Publié par Points (2001)
Ce roman a reçu le Prix Médecis étranger 2000.
N.B. : Je n'ai pas mis de photo de la couverture car je n'en ai trouvé aucune correspondante à l'édition actuelle.
24 juin 2008
Colombo Chicago / Mary Anne Mohanraj
Fait exceptionnel, cette lecture est une seconde lecture. J'avais déjà lu ce roman il y a deux ans. J'en avais gardé un sentiment positif mais aussi l'impression d'être quand même passé à côté de ma lecture. J'ai donc profité de sa très récente sortie en poche pour m'y replonger. Le plongeon a duré 24 heures, une journée pendant laquelle j'étais réellement dans l'histoire.

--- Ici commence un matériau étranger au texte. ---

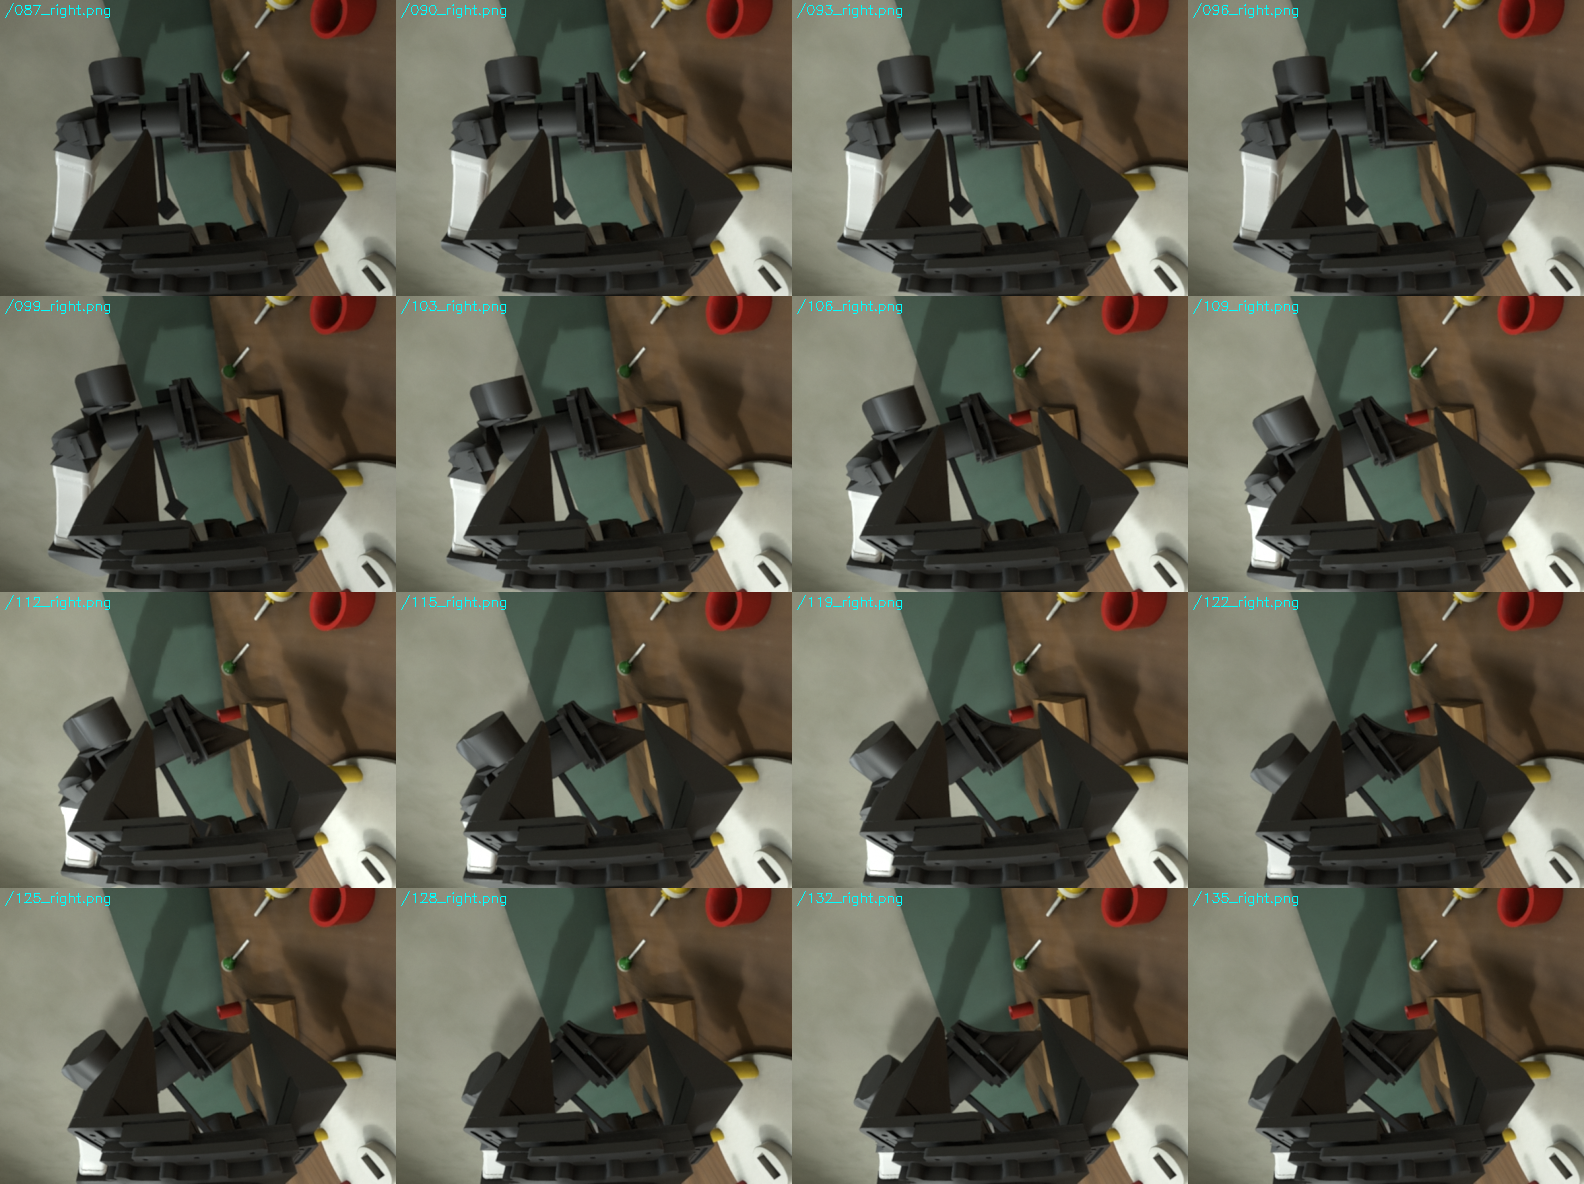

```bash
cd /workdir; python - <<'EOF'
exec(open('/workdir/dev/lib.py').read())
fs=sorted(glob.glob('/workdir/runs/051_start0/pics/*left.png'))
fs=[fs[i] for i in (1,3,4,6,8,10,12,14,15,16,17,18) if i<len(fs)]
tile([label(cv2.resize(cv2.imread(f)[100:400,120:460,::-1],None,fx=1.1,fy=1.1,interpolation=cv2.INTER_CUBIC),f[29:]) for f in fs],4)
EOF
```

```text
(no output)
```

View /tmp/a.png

Ce roman conte l'histoire de deux familles tamoules du Sri Lanka sur trois générations, entre le Sri Lanka et les Etats-Unis.

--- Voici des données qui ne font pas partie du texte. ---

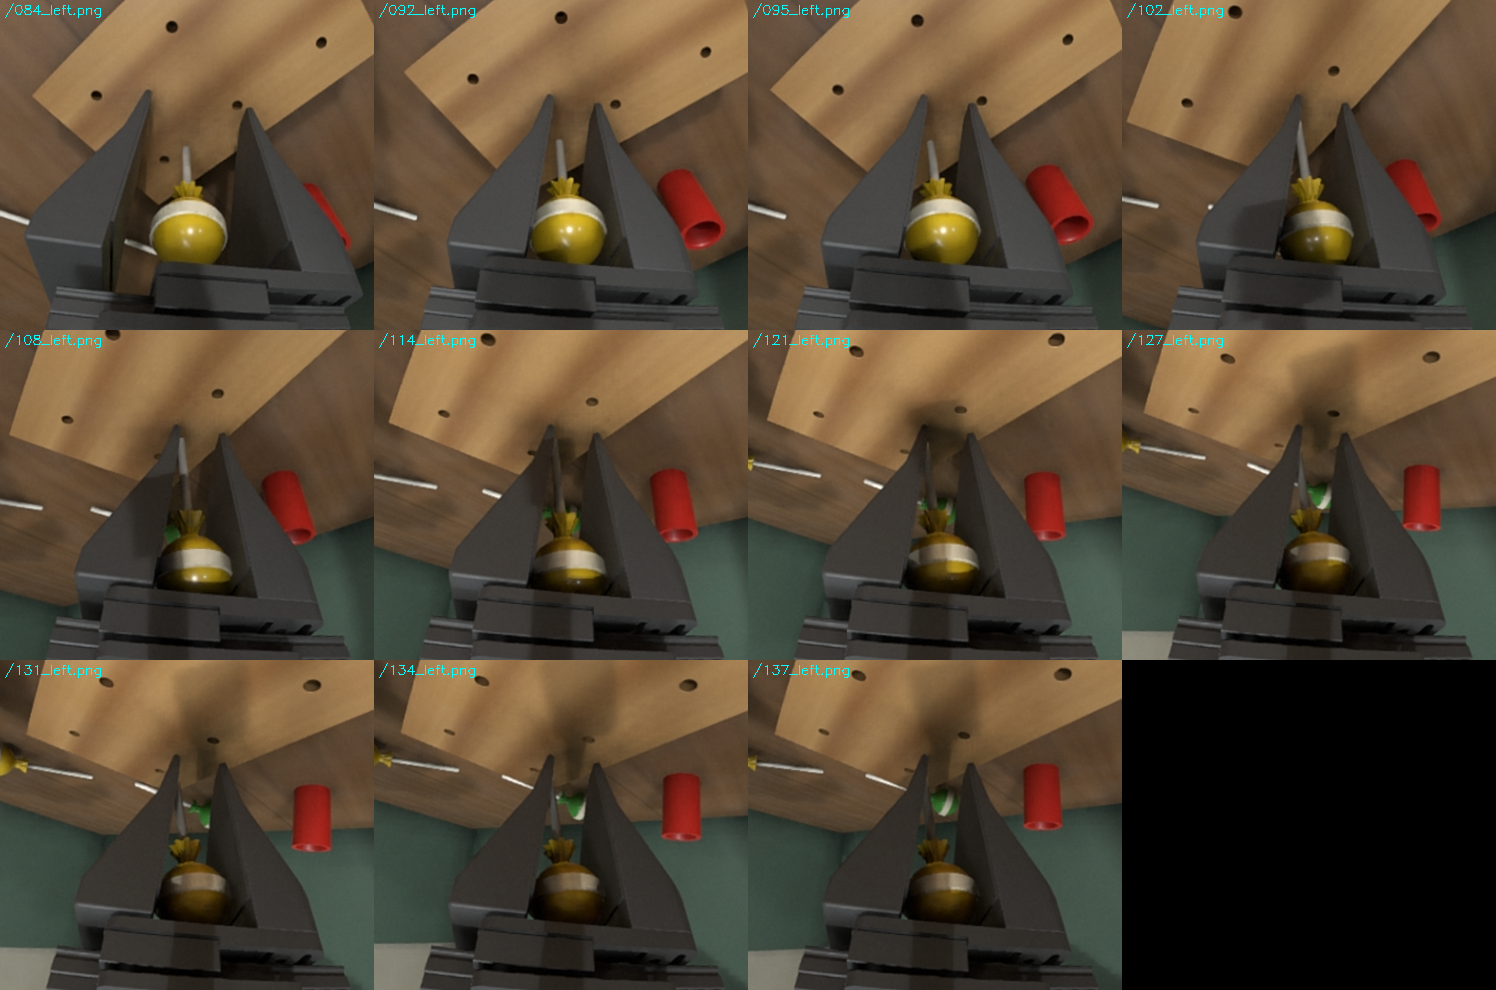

Tout commence en 1939 lorsque Thani, père de famille nombreuse, s'interroge sur l'avenir de sa fille préférée, Shanti. Sa femme, Bala, souhaite qu'elle fasse un mariage arrangé alors que Thani la voit étudiante. Shanti finit par partir pour l'Angleterre où elle fait la connaissance d'un jeune Sri Lankais qu'elle épouse. Le couple part s'installer aux Etats-Unis où il élève six filles. Leurs filles sont un mélange d'Orient et d'Occident. Certaines manifestent une volonté d'indépendance et d'émancipation, parfois au grand dam des parents qui veulent éviter les scandales. D'autres sont respectueuses des traditions et acceptent le mariage arrangé avec un inconnu.
C'est un très beau roman, qui met surtout en avant les personnages féminins. Ce sont donc des portraits de femmes indépendantes ou respectueuses des traditions. Ce sont les histoires de deux familles qui doivent trouver un équilibre, à cheval sur deux pays et entre tradition et modernité.